2- Request for placement in a secure treatment
[26] Section 91, which allows the transfer of a case to another Ontario territory (and therefore before the court of that territory) only applies to hearings held under Part V of the Act, namely child protection cases, and not to Part VII of the Act which deals with extraordinary measures (including requests for placement in secure treatment programs). The court does not have the jurisdiction to transfer a proceeding initiated under Part VII to another Ontario territory under the CYFSA (although this request could probably be made under the Family Law Rules). Given the nature of an order for the placement of a child in a secure treatment program and the fact that it can only be granted for a maximum duration of 180 days, it would be pointless to include the provisions relating to the transfer of a proceeding from one territory to another in Ontario for this type of proceeding.
[27] Consequently, the court does not have jurisdiction to order the transfer of a proceeding relating to the placement of a child in secure treatment program from one territory to another in Ontario. For the same reasons as those listed earlier for the purpose of a protection application, the court also does not have the power to order the transfer of a secure treatment proceeding to another province.
[28] Even if I am wrong to conclude that the court does not have the power to transfer a secure treatment proceeding to another territory within the province, I would not have transferred this proceeding to Milton for the same reasons that I refused to transfer the protection application to Milton.
[29] In addition, the delays associated with a transfer to Milton would have a devastating effect on L.B. She has already been placed in a secure treatment facility for more than seven months and she opposes the Society’s request for an extension.

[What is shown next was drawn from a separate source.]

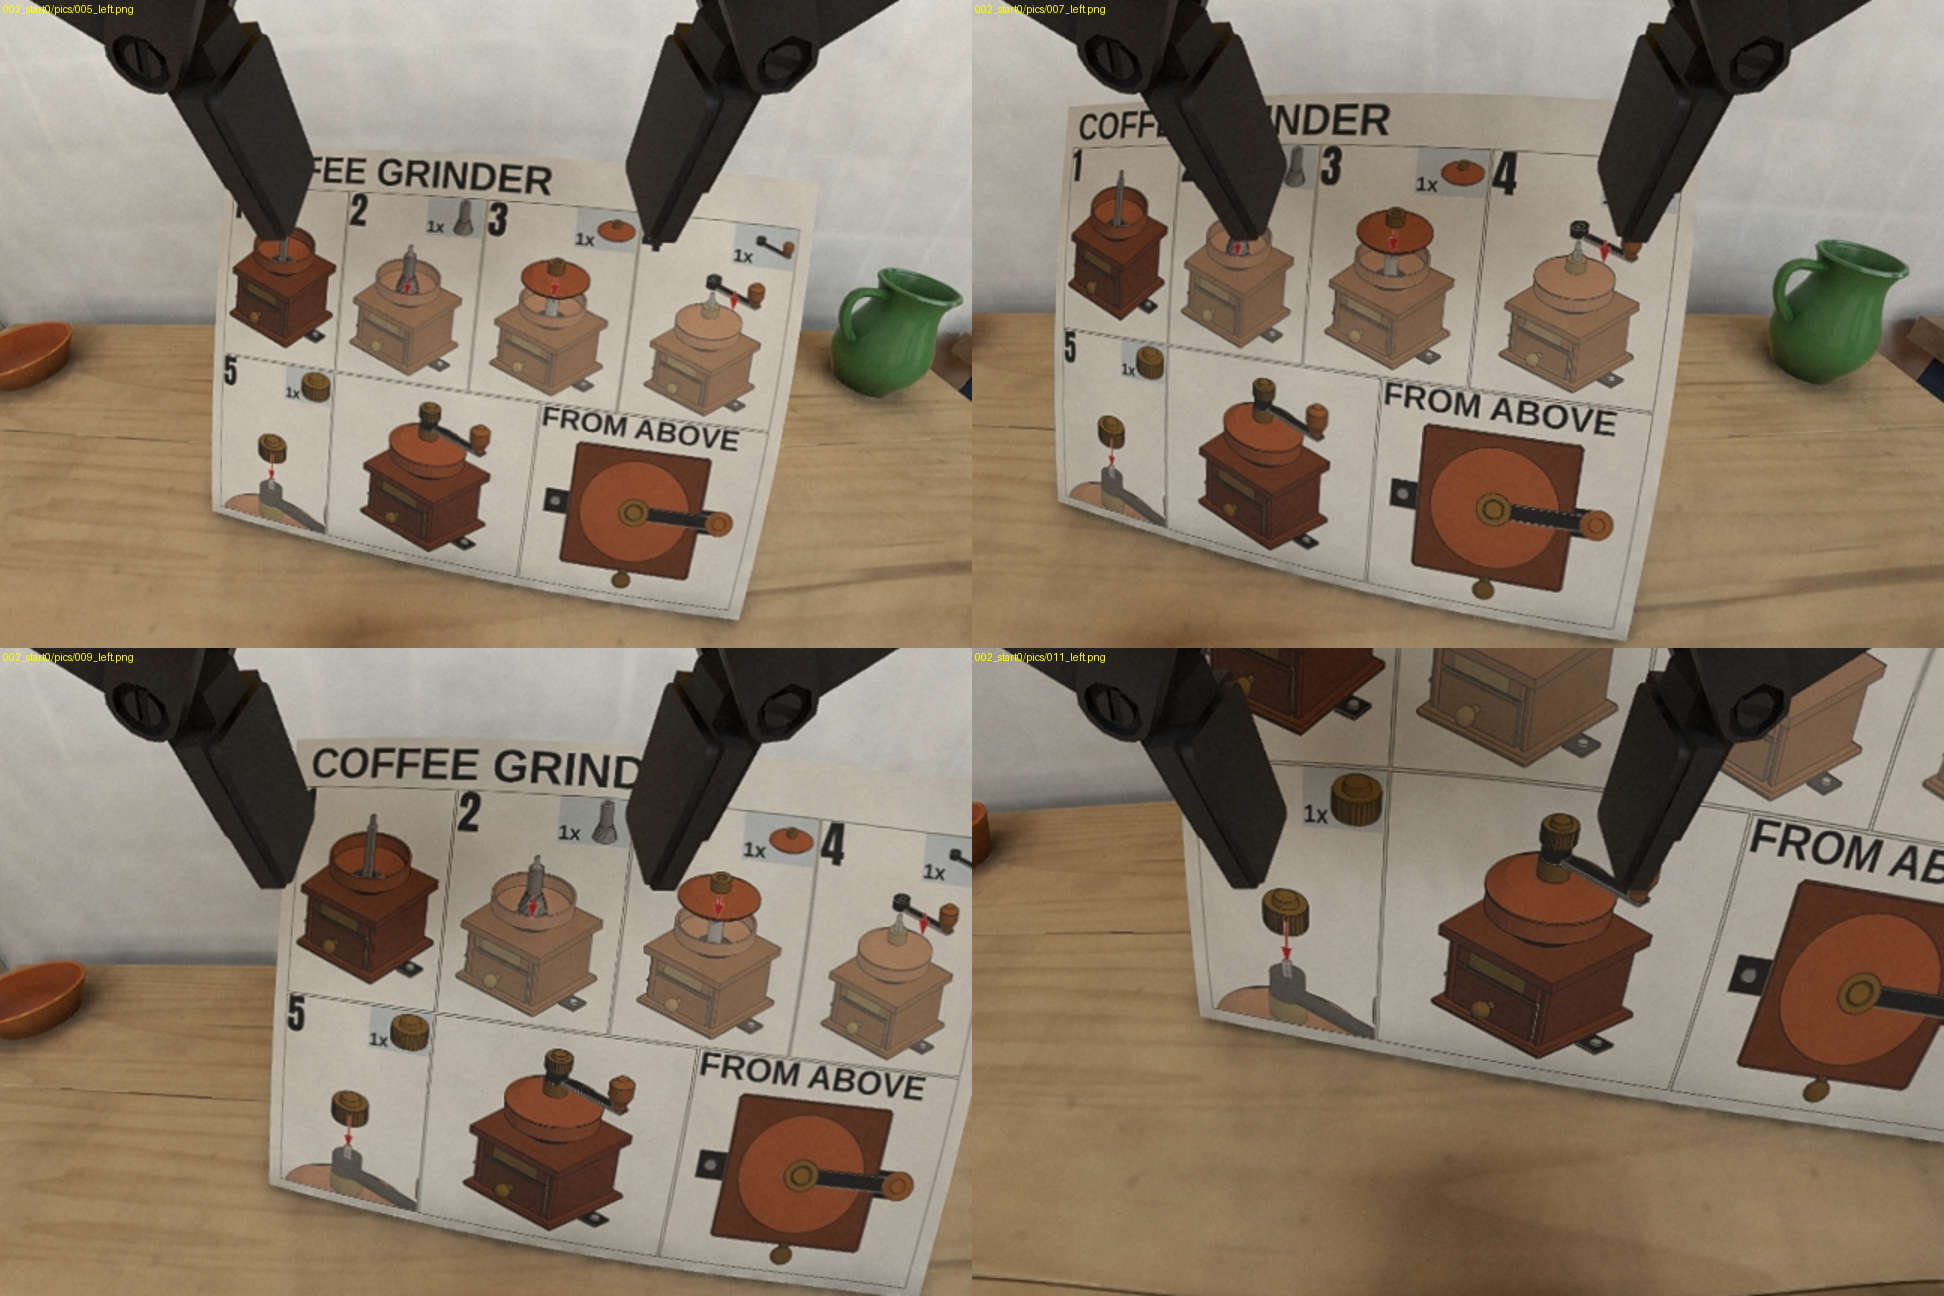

This application must be heard as quickly as possible. The delays associated with the hearing of this motion have already unduly delayed the hearing of this application.
[30] In my endorsement of January 12, 2024, I indicated:
At the hearing of the motion on February 10, 2024, the mother also attempted to bring a motion (in the context of the status review application – FC-22-CP78-1) to be appointed substitute decision-maker for the child. I refused to hear her motion on that day for the reasons stated at the hearing.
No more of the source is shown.